The Central Asia region is experiencing an economic contraction not seen for a very long time. Not since 1995, when the recession brought about by the transition from the soviet system ended. Not even during the Russian financial crisis of 1998, when global financial markets crumbled, and oil prices fell to single digits. Not during the 2008 global financial crisis, which affected countries around the world for more than a decade. And not during the sharp decline of oil prices in 2014-15.
Not until the COVID-19 pandemic in 2020.
For the Central Asia region, which is so commodity and remittance dependent, economic output will likely contract by 1.5 percent in 2020, according to the latest Economic Update for Europe and Central Asia.
Three main forces are driving the contraction of the economy this year.
First, the measures governments in the region undertook to save lives by closing borders and limiting mobility and economic activity. Targeted fiscal measures in support of households and businesses only helped partially soften the pandemic-induced blow. And even though most lockdown restrictions in the region were lifted by September, activity is still depressed.
In Kazakhstan, retail and recreation activity is still down about a third from its early January 2020 levels and retail trade is down almost 12 percent.
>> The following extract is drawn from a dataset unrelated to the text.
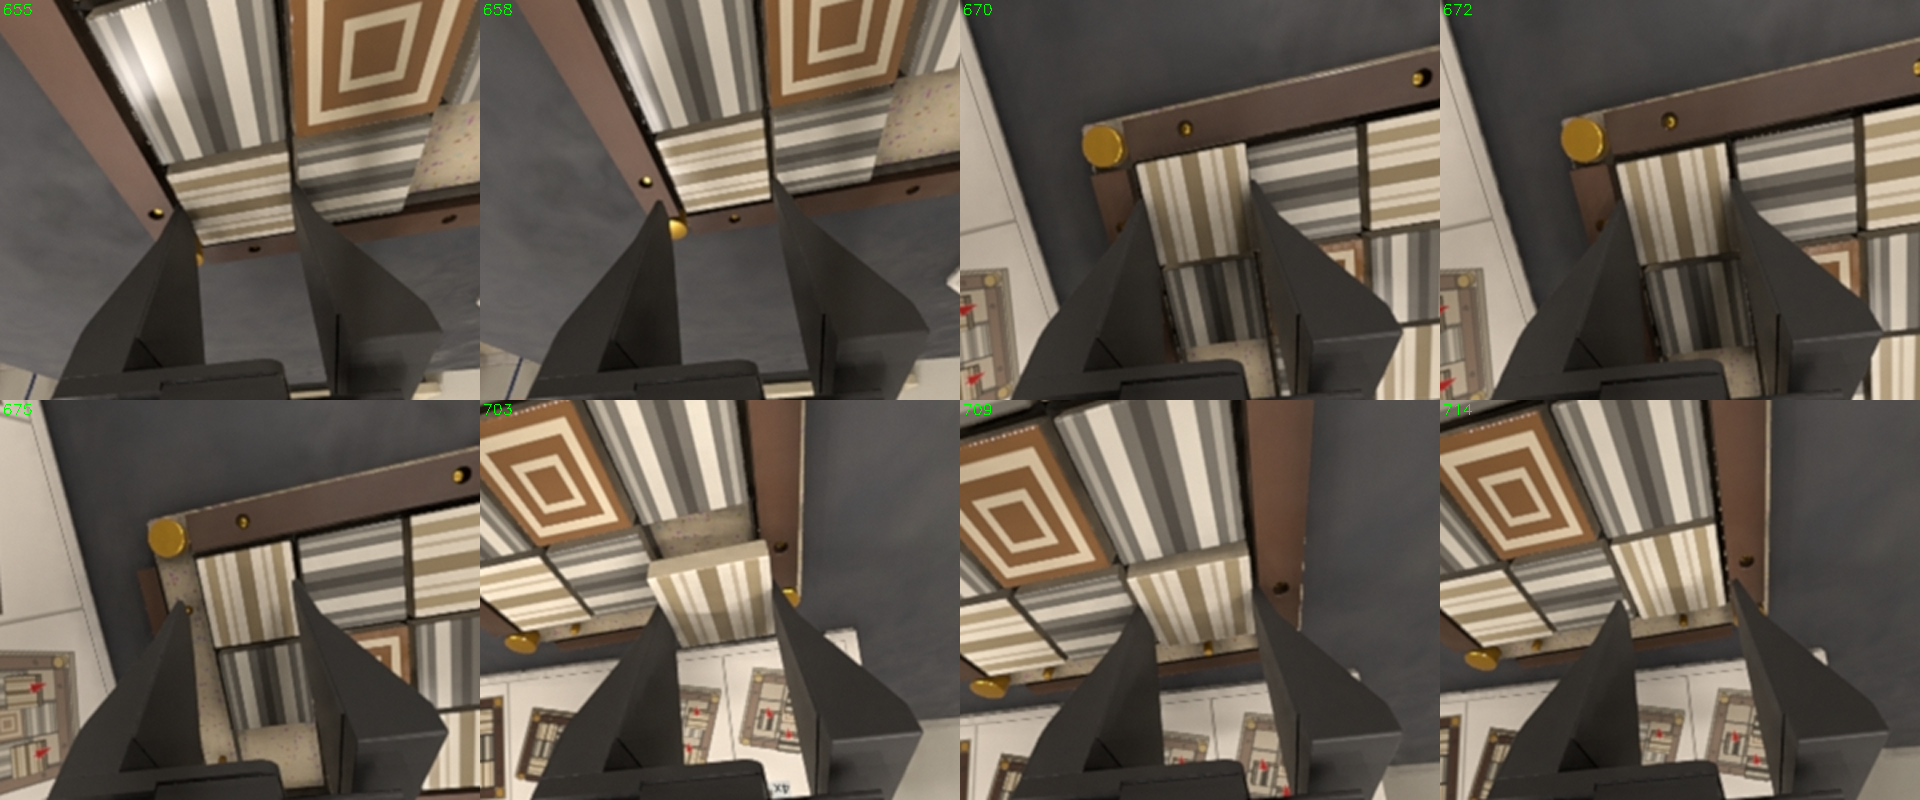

In Tajikistan, workplace mobility is down 24 percent.
Second, the sharp weakening of regional and global demand negatively affected exports. During the global financial crisis in 2008-09, China, an important trading partner for Central Asia, grew by 9.5 percent a year. In 2020, China’s economy is likely to expand by less than 1 percent.
Add to this negative impetus the contraction in the Eurozone and in Russia, and it is no surprise that exports from the Kyrgyz Republic and Uzbekistan were down 22 percent year-on-year in January-July.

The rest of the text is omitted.